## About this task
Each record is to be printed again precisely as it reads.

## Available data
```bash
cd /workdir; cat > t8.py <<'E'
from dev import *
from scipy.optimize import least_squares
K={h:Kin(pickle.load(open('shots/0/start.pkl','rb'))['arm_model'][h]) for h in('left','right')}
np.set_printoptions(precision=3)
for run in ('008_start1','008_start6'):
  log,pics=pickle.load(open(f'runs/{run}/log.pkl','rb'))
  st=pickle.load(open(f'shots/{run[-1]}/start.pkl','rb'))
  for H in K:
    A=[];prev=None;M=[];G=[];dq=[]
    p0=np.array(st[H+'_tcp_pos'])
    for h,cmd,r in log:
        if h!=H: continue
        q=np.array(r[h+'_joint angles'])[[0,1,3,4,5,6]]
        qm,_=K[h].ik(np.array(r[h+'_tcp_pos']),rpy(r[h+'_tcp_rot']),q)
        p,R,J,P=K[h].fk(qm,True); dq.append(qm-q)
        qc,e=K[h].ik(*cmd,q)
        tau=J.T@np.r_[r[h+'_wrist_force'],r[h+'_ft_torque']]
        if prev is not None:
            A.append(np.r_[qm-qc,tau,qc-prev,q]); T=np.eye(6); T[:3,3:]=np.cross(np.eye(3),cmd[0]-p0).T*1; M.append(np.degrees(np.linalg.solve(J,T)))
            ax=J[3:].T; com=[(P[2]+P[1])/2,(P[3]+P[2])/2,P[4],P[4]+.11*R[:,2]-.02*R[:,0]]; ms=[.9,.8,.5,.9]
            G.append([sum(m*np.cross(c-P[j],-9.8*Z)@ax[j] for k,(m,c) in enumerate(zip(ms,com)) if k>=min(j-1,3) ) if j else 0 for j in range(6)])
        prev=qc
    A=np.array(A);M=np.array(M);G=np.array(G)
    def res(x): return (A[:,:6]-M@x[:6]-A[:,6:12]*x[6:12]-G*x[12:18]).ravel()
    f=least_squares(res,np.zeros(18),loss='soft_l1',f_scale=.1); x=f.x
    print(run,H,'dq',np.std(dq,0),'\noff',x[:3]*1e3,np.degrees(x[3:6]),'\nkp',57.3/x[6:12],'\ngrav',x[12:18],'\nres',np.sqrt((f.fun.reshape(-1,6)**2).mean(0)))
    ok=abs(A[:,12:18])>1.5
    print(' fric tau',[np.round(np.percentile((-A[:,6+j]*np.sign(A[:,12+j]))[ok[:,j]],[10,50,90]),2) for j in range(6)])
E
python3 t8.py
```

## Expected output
```bash
cd /workdir; cat > t8.py <<'E'
from dev import *
from scipy.optimize import least_squares
K={h:Kin(pickle.load(open('shots/0/start.pkl','rb'))['arm_model'][h]) for h in('left','right')}
np.set_printoptions(precision=3)
for run in ('008_start1','008_start6'):
  log,pics=pickle.load(open(f'runs/{run}/log.pkl','rb'))
  st=pickle.load(open(f'shots/{run[-1]}/start.pkl','rb'))
  for H in K:
    A=[];prev=None;M=[];G=[];dq=[]
    p0=np.array(st[H+'_tcp_pos'])
    for h,cmd,r in log:
        if h!=H: continue
        q=np.array(r[h+'_joint angles'])[[0,1,3,4,5,6]]
        qm,_=K[h].ik(np.array(r[h+'_tcp_pos']),rpy(r[h+'_tcp_rot']),q)
        p,R,J,P=K[h].fk(qm,True); dq.append(qm-q)
        qc,e=K[h].ik(*cmd,q)
        tau=J.T@np.r_[r[h+'_wrist_force'],r[h+'_ft_torque']]
        if prev is not None:
            A.append(np.r_[qm-qc,tau,qc-prev,q]); T=np.eye(6); T[:3,3:]=np.cross(np.eye(3),cmd[0]-p0).T*1; M.append(np.degrees(np.linalg.solve(J,T)))
            ax=J[3:].T; com=[(P[2]+P[1])/2,(P[3]+P[2])/2,P[4],P[4]+.11*R[:,2]-.02*R[:,0]]; ms=[.9,.8,.5,.9]
            G.append([sum(m*np.cross(c-P[j],-9.8*Z)@ax[j] for k,(m,c) in enumerate(zip(ms,com)) if k>=min(j-1,3) ) if j else 0 for j in range(6)])
        prev=qc
    A=np.array(A);M=np.array(M);G=np.array(G)
    def res(x): return (A[:,:6]-M@x[:6]-A[:,6:12]*x[6:12]-G*x[12:18]).ravel()
    f=least_squares(res,np.zeros(18),loss='soft_l1',f_scale=.1); x=f.x
    print(run,H,'dq',np.std(dq,0),'\noff',x[:3]*1e3,np.degrees(x[3:6]),'\nkp',57.3/x[6:12],'\ngrav',x[12:18],'\nres',np.sqrt((f.fun.reshape(-1,6)**2).mean(0)))
    ok=abs(A[:,12:18])>1.5
    print(' fric tau',[np.round(np.percentile((-A[:,6+j]*np.sign(A[:,12+j]))[ok[:,j]],[10,50,90]),2) for j in range(6)])
E
python3 t8.py
```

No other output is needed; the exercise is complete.